I should not have created such a nice, cozy environment for cancer to move into. (Of course worry, problems, financial matters, errant cells, etc) did the rest as well. Cancer is a symptom. We must find out the cause and must become our own detectives in this search. Having a medical professional, who is supportive certainly makes things easier. Not always the case when opinions differ from main stream medicine. An Italian oncologist believes that cancer is a fungus.

I am in search of another workable solution to treat myself. It’s like the Holy Grail. Everyone you ask for directions gives you a different one.

I remember when I talked to Senior Physician at the ‘Hufeland Clinic’ in Germany. She said that, in some cases they opt for lowering a person’s blood sugar. Cancer cells are really hungry for sugar, so they receive it as it along with a low dose of chemo and this does the trick, sneaking past the guard. The cancer cells really slurp up that sugar, then sneaking to those cells and  ‘BOOOM’. In this case the cells get poisioned, not the patient. Do we know this approach, here? Makes sense to me. This is different than toxic overload chemo usually done here.

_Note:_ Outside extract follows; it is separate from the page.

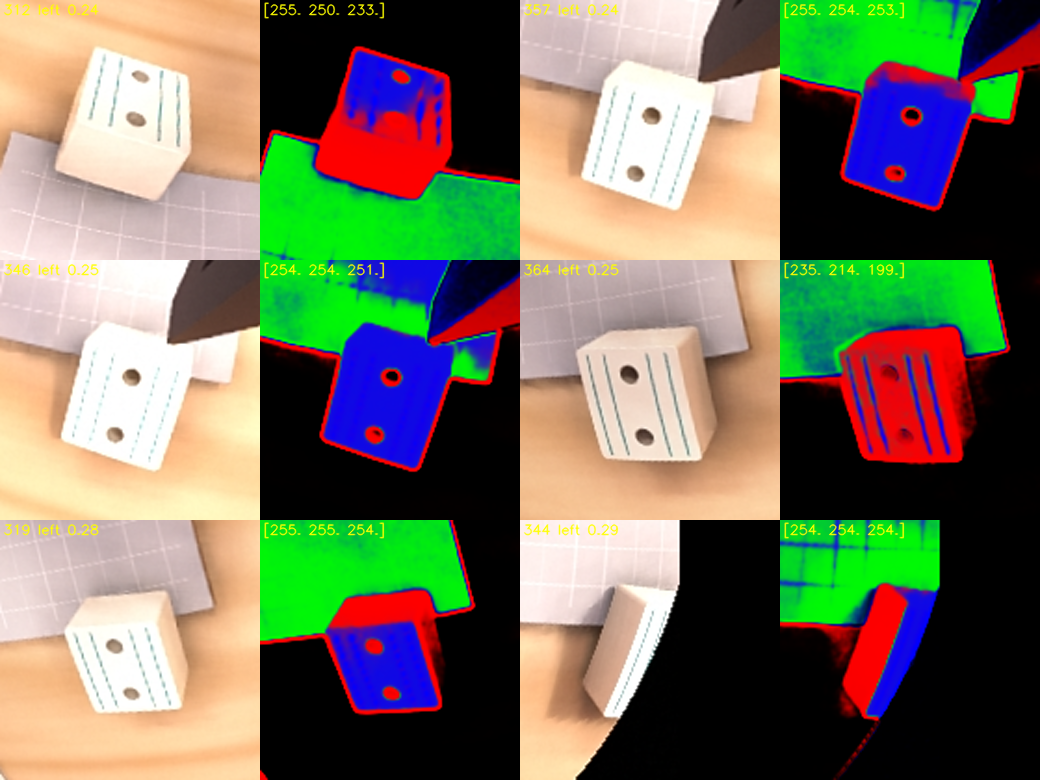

What I remember too, is that each Physician that I saw, here and across the big pond, was telling me how lucky I am. I was of course puzzled and not only a bit irritated. Here I sit and have cancer and they’re telling me I’m lucky! Then explanation was added. To have had that many years without recurrence is extremely rare. (It had been nine years). Especially with ovarian cancer. My Doctor had told me, way back that if cancer would come back, it would be very difficult! I really wish they wouldn’t tell you things like that. I stays in the back of ones mind. So. To have ‘only’ a few small, tumors and they had not spread, was amazing. The one in the lung, was right at the edge. Clean, without creeping ‘fingers’ and easy to pluck out. Which we did. Only one left. At the spine attached to the aorta. What a place to be. Very hard to get to. This one, I’ll walk off on the camino. (There’s a plan B as well.)

Tomorrow, more tests to see the internal picture and cancer marker. I have stopped all supplements, vitamins, etc. I want a true reading.